À travers une mise au point transmise à 7SUR7.CD ce samedi 18 juillet 2020, son service de communication dénonce "la désinformation" à travers le bilan de la marche anti-Malonda du 9 juillet dernier organisée par l'UDPS, dressé par ces ONGDH en pointant du doigt une posture "de manipulation" pour des raisons inavouées dans le chef de ces structures. 

"Le fait est qu’elle est fausse leur version faisant allusion à 30 personnes disparues, 7 morts et 4 corps repêchés dans la rivière Lubumbashi", fait-il remarquer. 

Tout en rappelant que le bilan officiel établi par les autorités de la police fait état d'un manifestant décédé à Lubumbashi, le service de communication de l'exécutif provincial précise que les enquêtes judiciaires ont plutôt révélé que 3 corps ont été repêchés dans la rivière Lubumbashi et la cause de ces disparitions est un homicide. 

À l'en croire, les enquêtes sont toujours en cours pour appréhender les auteurs de ces meurtres. 

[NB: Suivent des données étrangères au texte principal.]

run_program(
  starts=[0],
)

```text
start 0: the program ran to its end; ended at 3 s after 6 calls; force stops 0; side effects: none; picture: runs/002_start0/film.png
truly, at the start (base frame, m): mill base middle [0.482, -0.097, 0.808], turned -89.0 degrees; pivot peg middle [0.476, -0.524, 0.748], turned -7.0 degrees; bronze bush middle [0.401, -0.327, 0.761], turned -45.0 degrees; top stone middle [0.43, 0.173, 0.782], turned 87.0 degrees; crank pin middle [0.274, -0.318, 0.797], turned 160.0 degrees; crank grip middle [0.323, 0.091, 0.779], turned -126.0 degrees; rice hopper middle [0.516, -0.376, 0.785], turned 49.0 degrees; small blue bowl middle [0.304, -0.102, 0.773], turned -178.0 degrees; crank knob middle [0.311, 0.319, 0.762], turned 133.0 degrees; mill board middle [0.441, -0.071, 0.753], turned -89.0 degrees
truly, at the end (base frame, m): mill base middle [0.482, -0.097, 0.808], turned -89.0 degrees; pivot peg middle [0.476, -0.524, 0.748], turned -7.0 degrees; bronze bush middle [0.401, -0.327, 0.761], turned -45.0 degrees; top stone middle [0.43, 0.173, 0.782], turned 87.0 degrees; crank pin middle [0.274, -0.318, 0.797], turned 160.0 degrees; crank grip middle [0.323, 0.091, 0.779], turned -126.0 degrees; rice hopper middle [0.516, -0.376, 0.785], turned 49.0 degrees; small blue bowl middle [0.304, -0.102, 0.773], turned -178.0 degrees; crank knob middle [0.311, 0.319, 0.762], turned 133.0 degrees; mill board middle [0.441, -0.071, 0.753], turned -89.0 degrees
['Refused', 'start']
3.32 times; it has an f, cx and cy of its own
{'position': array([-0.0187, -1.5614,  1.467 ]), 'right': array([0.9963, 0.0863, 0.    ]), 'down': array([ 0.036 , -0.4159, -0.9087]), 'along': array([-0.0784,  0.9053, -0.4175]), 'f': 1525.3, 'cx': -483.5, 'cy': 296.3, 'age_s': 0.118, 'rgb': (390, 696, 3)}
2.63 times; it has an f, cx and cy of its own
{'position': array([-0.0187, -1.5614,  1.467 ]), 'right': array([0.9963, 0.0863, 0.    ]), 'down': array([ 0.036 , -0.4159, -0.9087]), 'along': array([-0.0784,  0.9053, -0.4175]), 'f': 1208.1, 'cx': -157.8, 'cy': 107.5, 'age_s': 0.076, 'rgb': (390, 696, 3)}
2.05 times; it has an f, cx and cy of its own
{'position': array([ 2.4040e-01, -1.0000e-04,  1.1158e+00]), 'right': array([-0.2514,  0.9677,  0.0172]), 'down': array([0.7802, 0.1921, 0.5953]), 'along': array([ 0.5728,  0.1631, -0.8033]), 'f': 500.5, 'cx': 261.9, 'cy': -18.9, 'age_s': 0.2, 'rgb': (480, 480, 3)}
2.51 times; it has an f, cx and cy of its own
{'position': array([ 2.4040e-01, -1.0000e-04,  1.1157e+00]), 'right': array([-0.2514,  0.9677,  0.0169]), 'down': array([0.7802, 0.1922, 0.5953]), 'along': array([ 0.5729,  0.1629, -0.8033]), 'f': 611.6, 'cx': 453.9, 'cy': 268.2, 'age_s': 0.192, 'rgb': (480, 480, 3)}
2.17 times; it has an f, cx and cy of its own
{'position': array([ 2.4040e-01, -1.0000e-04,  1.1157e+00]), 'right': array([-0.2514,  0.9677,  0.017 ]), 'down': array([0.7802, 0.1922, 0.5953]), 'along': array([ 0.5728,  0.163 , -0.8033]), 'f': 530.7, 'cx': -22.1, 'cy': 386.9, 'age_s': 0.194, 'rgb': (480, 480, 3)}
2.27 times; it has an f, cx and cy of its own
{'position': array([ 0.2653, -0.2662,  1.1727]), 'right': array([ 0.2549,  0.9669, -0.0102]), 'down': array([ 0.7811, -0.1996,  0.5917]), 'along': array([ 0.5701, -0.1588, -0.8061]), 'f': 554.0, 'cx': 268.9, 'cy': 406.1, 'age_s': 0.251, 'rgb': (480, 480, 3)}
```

"Par ailleurs, ce n’est pas 4 corps mais 3 qui ont été repêchés dans la rivière Lubumbashi à la suite d’une enquête de la justice sur demande de surcroît du Gouvernement provincial après avoir recueilli le témoignage d’un homme prétendant avoir vu un militant de l’UDPS se noyer dans la dite rivière. Le porte-parole du Gouvernement provincial avait à cet effet rendu public un communiqué de presse pour faire savoir que les enquêtes du juge d’instruction se poursuivent pour appréhender les coupables du meurtre des 3 personnes retrouvées mortes dans la rivière.", renseigne le service de communication du gouvernement provincial du Haut-Katanga.

S’agissant des 30 personnes portées disparues, le ministère de l’intérieur indique n’avoir reçu aucune plainte pour disparition, indique-t-il. 

Dans un communiqué rendu public le 16 juillet dernier, des ONGDH ont chargé le gouvernement du Haut-Katanga d'être responsable de la dégradation de la situation sécuritaire dans la ville de Lubumbashi, atteintes graves à l'intégrité physique et pertes en vies humaines survenues lors des échauffourées ayant opposé les militants de l'UDPS à ceux du PPRD, à l'occasion de la marche du 9 juillet dernier. 

Parmi ces structures citoyennes, il y'a le Centre International pour la Promotion de Développement de Droit de l'Homme (CEIPEDHO), Groupe d'Actions non -Violantes et Evangélique (GANVE), Humanisme et Droit Humain (HDH), Justicia ASBL, Mouvement pour les Droits de l'Homme et la Réconciliation (MDR), ainsi que la Nouvelle Dynamique de la Société civile en RDC (NDCSI).
Il a même était fait mention par le gouvernement central de la distribution des armes blanches, notamment des machettes, à certains militants.